Throughout 1999, about 60 volunteer patients at St George's Hospital, London
will receive a monthly injection of the vaccine. The patients concerned all have somewhat
advanced disease, with PSA levels over 30 which are no longer being held in check by androgen
hormone therapy.
How the vaccine works
The vaccine is derived from human prostate cancer cells. These have,
first, been 'immortalised' so that they can multiply indefinitely outside the body. Those to
be used for the vaccine are then 'inactivated' by radiation, so that they are no longer able to
divide and, hence, grow in number. They are then injected into the patient whose body will
very likely recognise the cells as foreign. The patient's own immune system will then try to
reject the foreign cells and kill them. The behaviour is much the same as when a
transplanted organ is rejected.
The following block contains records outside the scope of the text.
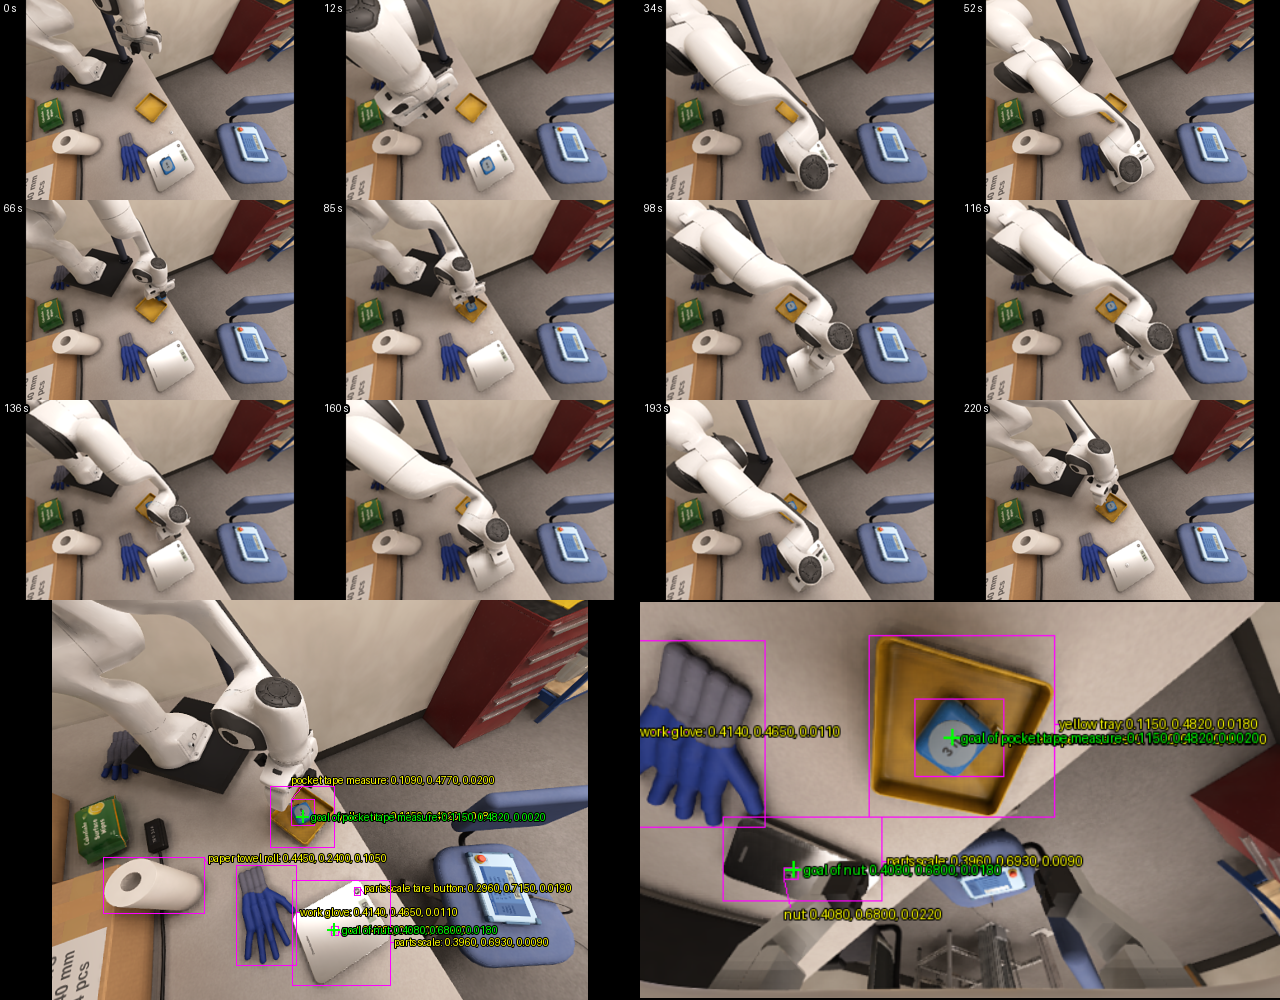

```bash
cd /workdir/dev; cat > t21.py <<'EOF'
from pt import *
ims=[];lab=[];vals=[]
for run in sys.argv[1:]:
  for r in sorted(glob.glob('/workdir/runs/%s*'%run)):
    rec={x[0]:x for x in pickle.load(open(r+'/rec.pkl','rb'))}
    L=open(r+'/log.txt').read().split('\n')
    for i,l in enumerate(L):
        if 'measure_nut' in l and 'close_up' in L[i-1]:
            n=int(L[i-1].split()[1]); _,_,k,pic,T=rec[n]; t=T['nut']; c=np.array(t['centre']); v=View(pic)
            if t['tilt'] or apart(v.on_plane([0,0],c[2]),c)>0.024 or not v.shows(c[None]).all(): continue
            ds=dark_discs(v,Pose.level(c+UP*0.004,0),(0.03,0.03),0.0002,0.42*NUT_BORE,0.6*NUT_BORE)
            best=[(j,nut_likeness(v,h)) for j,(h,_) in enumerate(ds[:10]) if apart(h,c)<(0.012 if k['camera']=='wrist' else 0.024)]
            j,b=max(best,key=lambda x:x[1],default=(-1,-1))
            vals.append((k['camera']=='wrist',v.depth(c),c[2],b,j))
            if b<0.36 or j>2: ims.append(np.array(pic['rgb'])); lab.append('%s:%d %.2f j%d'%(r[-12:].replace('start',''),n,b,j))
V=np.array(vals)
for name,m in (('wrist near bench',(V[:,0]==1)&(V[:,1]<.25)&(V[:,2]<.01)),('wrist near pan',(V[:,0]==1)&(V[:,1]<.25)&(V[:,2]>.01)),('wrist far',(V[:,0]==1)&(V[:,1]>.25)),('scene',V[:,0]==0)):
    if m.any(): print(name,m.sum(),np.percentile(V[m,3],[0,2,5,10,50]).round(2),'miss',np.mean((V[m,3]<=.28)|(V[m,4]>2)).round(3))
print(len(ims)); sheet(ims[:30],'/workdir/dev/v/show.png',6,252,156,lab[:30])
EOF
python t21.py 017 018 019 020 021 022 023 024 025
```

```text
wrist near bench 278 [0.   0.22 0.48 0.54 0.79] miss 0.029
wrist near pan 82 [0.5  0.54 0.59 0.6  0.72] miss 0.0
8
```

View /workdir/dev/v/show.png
Once the body's immune system is stimulated by the vaccine
in this way, it should also set about destroying the live cancer cells which are already within
the patient's body.
First time in humans
Such a procedure has been tested in rats but with a vaccine derived from
prostate cancer in rats. This trial will be the first time the actual vaccine has been used
with human patients. Its effectiveness will be measured through the indirect marker of
changes in the PSA level and through scans of the patients. The trial will also assess the
impact of side effects such as inflammation of the injection site and feverish flu type symptoms.